Unlike Biden, Franklin Roosevelt, Johnson and Reagan won landslide election victories that allowed them to claim support for ambitious policies (Johnson after 1964). Biden's legacy will not be defined by the worst inflation in 40 years. The bad news is that this and everything else will be overshadowed by the shocking selfishness of seeking a second term amid clearly accelerating decline.
And what about his opponents? Since 2016, Trump has specialized in policy announcements that are little more than noise. Remember his pledge to have Mexico pay for the border wall? And his promise to eliminate the national debt in eight years (not the annual budget deficit, which is highly unlikely in itself)? (In his four years in office, he's added nearly $8 trillion to the debt.) His low-key tone in response to a recent report from the Congressional Budget Office that debt payments this fiscal year will exceed defense and Medicare spending was an understandable response, if not his default stance.
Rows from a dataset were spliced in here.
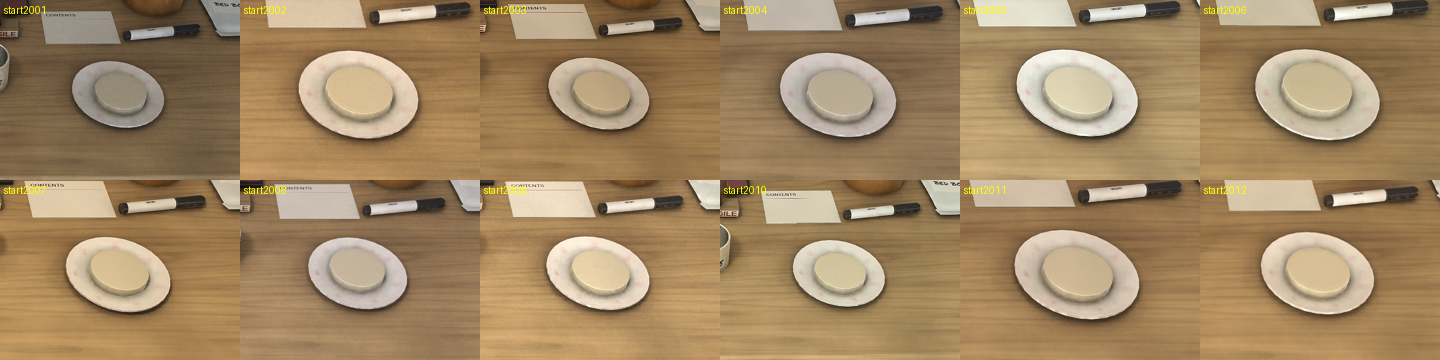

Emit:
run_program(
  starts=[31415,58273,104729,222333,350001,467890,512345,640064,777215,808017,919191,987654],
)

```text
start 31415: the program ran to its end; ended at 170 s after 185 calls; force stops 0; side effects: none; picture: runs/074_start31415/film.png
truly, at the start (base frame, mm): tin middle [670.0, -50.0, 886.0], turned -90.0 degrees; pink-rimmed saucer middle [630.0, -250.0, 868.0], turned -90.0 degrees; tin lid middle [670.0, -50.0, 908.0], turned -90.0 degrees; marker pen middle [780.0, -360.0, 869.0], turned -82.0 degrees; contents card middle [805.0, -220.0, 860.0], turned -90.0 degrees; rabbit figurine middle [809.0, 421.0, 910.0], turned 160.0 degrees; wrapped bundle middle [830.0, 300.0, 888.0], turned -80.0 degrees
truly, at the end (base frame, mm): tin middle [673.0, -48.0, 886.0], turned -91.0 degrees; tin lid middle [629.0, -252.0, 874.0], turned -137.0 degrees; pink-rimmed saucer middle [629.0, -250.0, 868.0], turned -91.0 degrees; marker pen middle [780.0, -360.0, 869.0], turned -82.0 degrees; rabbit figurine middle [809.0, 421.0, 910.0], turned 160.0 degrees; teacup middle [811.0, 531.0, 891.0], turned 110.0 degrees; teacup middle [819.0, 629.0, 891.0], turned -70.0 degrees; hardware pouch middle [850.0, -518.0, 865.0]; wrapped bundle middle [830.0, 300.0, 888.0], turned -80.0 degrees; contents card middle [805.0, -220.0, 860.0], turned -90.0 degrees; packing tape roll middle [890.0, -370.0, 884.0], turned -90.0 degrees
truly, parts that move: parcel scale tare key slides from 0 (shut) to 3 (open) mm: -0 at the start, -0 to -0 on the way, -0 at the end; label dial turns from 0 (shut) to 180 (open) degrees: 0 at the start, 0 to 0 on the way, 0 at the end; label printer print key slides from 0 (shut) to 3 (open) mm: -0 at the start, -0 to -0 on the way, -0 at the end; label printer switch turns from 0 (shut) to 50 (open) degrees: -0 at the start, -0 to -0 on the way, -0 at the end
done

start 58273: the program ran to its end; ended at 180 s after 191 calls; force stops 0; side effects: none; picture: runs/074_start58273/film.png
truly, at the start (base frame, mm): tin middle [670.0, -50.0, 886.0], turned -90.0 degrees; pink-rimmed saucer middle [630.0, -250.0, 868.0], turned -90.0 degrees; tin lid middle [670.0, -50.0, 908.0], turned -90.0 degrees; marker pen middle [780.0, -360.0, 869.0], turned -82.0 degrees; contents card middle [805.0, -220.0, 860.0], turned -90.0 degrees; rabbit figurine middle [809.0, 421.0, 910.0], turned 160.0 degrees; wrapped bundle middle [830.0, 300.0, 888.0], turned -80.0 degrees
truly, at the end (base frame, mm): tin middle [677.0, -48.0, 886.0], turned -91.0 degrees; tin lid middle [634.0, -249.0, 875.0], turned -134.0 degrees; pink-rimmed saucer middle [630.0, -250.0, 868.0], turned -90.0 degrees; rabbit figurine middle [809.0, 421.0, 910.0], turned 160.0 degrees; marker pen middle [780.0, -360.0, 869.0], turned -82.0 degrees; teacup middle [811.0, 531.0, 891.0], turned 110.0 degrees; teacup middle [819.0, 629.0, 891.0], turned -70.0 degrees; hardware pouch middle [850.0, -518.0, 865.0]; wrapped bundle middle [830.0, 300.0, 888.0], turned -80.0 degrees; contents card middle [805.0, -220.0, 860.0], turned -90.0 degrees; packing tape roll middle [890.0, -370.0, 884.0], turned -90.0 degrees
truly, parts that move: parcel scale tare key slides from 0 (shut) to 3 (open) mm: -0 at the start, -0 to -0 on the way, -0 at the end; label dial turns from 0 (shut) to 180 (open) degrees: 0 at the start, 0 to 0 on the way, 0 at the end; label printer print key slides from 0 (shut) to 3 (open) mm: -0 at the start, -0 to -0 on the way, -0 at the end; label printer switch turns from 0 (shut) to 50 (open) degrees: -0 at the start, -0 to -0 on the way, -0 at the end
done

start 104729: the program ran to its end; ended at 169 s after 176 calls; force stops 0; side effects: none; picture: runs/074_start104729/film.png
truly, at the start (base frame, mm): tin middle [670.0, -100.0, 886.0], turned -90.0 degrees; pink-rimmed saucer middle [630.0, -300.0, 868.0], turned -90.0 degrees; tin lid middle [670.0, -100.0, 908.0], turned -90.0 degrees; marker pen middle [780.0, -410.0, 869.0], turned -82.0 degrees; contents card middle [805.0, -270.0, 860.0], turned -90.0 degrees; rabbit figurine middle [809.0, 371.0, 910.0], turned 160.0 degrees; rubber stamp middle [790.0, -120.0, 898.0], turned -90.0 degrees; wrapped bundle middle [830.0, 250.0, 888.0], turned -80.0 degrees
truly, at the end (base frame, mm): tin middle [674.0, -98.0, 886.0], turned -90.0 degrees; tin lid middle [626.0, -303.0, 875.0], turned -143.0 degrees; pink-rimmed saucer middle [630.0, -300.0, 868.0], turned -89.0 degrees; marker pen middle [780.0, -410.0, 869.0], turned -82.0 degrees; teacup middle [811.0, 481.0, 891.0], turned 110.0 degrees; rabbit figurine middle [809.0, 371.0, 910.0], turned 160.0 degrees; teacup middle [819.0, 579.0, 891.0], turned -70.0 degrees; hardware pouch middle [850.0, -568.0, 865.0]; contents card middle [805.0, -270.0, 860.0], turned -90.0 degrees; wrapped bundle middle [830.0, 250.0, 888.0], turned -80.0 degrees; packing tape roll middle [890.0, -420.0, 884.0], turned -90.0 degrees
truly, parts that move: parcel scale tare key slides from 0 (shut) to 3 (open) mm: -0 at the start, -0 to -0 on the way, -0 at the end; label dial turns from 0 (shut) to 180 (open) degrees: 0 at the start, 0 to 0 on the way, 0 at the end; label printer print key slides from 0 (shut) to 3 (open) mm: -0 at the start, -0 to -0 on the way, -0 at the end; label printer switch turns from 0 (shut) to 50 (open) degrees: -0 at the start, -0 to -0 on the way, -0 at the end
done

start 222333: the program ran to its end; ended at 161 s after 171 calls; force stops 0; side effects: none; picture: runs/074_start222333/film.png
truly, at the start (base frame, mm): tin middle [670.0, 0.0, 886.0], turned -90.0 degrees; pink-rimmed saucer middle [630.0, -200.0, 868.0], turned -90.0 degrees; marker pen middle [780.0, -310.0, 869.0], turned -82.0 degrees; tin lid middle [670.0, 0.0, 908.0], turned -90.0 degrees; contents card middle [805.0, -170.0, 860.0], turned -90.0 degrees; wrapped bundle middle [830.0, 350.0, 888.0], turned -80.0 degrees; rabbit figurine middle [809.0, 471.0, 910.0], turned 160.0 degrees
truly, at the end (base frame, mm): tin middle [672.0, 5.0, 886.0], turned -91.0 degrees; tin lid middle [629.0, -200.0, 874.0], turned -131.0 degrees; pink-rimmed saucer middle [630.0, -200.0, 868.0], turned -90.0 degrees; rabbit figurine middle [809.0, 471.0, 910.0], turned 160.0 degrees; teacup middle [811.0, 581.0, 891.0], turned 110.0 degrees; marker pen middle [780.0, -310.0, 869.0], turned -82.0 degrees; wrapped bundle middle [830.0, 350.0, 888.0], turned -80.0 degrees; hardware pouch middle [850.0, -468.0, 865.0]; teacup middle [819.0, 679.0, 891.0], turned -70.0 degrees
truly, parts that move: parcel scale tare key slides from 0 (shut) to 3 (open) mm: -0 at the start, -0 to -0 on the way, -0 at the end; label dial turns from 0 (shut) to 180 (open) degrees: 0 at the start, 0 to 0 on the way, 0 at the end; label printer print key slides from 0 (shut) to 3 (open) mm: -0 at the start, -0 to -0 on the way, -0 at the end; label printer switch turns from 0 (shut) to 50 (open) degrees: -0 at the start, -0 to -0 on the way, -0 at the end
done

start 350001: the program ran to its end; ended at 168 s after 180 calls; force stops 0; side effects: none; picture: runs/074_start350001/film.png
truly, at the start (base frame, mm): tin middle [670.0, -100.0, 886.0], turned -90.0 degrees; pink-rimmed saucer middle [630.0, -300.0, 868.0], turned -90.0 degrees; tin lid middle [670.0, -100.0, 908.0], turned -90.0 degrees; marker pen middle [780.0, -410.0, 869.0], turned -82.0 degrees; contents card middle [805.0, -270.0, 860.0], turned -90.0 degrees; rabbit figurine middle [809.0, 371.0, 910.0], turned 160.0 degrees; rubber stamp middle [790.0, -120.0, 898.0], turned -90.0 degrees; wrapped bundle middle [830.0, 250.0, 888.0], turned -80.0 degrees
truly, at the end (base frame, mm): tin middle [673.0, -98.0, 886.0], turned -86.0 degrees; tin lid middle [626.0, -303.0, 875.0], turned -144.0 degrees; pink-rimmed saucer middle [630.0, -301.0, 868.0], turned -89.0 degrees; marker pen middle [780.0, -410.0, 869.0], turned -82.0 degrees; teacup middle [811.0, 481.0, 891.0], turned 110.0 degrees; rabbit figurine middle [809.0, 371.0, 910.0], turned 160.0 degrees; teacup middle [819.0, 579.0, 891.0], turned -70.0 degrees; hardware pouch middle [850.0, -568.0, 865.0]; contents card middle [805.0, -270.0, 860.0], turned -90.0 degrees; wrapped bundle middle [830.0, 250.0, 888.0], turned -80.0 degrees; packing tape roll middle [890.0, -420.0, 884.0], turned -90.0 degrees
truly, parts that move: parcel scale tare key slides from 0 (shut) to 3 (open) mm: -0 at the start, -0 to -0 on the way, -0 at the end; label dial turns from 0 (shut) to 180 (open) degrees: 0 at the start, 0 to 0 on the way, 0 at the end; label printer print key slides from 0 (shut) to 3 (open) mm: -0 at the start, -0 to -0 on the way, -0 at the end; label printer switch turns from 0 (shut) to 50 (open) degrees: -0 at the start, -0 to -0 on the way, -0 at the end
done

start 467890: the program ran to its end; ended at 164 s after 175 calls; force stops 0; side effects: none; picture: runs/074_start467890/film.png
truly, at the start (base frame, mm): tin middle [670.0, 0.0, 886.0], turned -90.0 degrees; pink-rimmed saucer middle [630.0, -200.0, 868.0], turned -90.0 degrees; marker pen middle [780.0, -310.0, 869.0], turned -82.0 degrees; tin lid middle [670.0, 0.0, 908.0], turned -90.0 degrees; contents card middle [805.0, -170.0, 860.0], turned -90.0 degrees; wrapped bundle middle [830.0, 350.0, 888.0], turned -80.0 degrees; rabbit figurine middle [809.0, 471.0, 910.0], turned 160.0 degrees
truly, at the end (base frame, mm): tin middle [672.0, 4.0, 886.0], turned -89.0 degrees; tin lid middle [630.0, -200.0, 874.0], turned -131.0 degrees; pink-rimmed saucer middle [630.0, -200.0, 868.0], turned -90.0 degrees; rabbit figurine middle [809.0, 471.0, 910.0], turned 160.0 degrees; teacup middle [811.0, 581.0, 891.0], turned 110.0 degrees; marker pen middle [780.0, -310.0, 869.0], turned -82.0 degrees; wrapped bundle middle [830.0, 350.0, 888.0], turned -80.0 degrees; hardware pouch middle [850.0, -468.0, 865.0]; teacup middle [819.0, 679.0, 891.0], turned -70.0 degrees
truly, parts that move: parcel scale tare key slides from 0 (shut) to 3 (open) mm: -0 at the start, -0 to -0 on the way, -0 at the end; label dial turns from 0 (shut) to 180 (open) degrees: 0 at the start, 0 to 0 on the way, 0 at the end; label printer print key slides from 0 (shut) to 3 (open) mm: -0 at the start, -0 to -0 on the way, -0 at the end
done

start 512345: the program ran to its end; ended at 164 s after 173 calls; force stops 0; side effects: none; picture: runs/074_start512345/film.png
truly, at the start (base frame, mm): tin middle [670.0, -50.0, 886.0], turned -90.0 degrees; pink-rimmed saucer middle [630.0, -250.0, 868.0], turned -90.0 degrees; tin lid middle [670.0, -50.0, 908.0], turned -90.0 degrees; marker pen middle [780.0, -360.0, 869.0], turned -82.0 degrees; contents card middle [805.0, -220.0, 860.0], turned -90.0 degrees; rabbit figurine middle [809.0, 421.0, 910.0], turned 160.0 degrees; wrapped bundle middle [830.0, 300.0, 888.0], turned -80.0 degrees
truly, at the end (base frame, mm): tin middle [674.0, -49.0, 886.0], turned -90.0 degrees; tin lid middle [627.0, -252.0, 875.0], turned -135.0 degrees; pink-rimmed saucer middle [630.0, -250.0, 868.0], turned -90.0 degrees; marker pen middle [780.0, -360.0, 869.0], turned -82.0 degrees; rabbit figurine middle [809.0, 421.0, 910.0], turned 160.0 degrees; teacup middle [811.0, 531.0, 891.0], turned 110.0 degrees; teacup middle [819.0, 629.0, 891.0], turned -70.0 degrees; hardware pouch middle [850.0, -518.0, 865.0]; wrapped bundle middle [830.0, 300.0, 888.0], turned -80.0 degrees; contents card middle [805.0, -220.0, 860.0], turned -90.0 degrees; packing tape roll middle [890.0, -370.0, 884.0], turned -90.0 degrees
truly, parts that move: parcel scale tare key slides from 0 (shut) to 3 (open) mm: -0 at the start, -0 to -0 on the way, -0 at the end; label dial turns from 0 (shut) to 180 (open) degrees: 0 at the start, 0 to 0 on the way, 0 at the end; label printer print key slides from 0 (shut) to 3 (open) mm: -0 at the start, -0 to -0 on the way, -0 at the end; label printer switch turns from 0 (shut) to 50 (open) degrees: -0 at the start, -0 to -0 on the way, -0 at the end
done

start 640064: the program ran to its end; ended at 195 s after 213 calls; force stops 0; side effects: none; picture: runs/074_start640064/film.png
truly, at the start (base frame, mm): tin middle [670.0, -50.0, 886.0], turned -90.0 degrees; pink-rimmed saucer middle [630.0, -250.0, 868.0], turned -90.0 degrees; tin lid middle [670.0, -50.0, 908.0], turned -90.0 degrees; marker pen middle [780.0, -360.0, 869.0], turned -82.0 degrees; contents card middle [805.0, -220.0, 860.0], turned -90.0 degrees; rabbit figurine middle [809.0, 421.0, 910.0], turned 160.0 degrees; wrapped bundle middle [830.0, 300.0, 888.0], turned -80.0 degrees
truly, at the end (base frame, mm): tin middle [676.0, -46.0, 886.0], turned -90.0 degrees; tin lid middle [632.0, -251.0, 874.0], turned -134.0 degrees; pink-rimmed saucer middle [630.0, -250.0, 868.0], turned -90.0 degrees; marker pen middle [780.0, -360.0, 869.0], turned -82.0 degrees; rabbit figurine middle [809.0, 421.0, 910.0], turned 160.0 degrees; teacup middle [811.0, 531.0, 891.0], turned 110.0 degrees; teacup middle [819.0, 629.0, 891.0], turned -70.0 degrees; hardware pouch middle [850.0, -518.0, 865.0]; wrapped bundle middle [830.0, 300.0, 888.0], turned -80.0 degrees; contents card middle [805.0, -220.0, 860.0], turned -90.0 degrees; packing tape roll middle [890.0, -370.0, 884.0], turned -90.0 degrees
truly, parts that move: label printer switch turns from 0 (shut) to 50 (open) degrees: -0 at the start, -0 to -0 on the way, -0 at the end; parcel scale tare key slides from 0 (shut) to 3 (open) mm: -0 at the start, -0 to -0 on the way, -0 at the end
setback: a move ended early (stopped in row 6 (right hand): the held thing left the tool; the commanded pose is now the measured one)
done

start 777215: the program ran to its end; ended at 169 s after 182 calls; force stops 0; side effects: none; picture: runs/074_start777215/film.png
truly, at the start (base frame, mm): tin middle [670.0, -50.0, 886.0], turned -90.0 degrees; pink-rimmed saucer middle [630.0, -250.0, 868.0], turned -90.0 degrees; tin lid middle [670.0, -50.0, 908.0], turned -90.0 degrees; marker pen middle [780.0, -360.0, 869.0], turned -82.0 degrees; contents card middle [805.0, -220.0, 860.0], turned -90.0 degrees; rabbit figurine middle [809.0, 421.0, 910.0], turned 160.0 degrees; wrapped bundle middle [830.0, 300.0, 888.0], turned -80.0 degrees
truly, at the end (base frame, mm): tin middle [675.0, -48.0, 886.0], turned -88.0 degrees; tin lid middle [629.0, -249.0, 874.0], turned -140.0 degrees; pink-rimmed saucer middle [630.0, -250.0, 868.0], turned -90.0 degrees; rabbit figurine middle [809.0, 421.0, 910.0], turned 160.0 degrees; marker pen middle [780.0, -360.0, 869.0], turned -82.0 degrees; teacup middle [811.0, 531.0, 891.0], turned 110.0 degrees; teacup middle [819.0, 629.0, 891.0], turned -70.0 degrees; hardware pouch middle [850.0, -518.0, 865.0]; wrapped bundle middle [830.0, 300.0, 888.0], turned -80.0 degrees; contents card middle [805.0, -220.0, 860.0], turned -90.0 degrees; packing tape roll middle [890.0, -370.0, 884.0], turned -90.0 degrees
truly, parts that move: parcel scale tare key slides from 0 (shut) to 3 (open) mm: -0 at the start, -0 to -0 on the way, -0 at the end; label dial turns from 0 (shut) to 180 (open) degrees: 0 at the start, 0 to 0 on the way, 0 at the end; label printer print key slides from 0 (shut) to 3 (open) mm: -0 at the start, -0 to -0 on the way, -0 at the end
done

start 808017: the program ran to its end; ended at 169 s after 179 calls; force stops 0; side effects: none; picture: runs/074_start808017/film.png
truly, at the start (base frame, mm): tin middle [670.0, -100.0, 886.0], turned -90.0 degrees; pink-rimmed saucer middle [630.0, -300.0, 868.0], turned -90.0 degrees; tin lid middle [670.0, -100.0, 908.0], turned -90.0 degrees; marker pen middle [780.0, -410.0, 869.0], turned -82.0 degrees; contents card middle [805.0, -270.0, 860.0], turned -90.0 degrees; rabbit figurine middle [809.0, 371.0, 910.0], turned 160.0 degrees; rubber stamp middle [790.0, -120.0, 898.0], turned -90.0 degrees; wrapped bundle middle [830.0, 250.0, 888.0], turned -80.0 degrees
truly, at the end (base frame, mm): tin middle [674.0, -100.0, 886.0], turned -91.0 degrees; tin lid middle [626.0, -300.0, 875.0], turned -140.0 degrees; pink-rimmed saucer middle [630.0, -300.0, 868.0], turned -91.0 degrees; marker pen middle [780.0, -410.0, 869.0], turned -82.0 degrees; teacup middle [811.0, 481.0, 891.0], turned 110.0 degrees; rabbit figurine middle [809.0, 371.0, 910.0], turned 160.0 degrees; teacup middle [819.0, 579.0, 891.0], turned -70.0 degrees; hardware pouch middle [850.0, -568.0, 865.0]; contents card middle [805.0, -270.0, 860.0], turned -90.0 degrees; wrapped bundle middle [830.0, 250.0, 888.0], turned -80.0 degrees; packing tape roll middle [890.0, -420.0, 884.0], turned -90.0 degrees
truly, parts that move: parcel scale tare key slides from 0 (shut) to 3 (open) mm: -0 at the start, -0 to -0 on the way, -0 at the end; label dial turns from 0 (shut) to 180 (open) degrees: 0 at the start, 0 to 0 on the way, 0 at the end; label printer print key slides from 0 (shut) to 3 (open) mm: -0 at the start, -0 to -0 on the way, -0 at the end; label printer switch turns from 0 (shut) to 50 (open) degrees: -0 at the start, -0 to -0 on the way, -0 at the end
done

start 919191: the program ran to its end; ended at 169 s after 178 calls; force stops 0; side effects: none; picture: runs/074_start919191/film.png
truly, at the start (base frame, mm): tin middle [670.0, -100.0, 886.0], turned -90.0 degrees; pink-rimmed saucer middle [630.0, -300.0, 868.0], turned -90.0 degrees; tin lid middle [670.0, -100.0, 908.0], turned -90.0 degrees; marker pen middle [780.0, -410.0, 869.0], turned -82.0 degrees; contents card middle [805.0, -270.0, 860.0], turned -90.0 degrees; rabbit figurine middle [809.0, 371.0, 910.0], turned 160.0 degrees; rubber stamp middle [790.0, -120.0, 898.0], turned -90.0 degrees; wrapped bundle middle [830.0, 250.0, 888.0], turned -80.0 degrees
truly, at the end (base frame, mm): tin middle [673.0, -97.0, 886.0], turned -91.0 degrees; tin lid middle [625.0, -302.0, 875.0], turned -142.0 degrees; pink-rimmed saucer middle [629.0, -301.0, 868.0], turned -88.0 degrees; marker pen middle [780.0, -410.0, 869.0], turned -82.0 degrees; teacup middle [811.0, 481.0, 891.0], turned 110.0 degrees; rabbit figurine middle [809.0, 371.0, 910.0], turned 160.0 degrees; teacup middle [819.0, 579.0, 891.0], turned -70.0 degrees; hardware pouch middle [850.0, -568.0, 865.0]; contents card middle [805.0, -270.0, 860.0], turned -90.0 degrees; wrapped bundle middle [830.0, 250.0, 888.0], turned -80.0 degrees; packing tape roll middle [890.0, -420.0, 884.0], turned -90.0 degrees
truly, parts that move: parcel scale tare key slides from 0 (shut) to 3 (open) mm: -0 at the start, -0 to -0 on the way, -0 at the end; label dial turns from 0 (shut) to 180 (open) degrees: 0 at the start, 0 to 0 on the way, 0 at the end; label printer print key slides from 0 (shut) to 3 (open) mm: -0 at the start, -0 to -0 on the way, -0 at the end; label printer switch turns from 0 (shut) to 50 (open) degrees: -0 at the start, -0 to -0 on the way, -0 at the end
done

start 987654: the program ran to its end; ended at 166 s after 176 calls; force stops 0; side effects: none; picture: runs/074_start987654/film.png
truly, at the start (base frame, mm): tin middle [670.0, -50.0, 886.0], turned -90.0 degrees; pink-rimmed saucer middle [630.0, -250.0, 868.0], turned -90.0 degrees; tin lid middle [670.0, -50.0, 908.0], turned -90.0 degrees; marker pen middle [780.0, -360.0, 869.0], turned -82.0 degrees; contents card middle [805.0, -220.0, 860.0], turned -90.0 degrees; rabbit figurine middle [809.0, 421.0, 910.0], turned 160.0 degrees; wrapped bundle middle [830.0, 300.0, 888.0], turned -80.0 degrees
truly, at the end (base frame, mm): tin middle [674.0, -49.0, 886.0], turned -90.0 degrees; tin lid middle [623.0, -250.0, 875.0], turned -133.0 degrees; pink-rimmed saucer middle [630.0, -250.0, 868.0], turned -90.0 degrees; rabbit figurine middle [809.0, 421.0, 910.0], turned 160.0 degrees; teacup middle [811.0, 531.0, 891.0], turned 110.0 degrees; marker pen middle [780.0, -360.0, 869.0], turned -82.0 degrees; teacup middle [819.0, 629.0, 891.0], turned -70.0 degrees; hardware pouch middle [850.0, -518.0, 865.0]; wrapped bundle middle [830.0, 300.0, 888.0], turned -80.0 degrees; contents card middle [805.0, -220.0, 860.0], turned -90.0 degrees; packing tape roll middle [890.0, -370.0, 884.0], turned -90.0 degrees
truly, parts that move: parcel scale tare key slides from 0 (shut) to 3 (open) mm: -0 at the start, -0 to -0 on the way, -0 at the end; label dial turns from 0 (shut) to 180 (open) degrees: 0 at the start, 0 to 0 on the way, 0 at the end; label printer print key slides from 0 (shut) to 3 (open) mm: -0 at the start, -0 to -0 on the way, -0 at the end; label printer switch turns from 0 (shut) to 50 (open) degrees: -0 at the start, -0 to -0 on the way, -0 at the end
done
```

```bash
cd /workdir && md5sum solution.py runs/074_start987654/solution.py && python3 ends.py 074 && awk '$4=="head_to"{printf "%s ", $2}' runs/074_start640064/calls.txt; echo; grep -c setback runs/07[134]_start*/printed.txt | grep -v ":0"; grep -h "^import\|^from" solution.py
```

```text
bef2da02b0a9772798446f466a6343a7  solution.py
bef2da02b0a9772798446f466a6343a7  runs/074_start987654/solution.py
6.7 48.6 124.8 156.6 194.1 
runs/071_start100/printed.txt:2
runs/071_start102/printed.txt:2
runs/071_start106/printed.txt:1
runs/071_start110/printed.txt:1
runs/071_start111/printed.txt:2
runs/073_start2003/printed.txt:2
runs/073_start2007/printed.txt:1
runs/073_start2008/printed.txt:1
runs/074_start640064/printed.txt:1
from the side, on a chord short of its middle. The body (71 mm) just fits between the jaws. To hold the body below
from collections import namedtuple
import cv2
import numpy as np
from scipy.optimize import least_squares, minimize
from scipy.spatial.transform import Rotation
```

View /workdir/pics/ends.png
Americans, in reaction to this year's political absurdist theater (hang on to the glory, Samuel Beckett), have believed the absurd. In a May Harris Poll, 55% said the economy is shrinking. (Gross domestic product has been growing for four years.) 49% think the S&P 500 has fallen this year. (It's up 24% in 2023, then up 14.2% after hitting a record high last week.) And 49% think the unemployment rate is at a 50-year high. (Unemployment is below 4%, near a 50-year low.)
Is it any wonder that people who hear strange things from their candidates will believe strange things? Biden's longevity and Trump's resilience suggest that a soufflé that's mostly air can actually rise again and again. This is strange.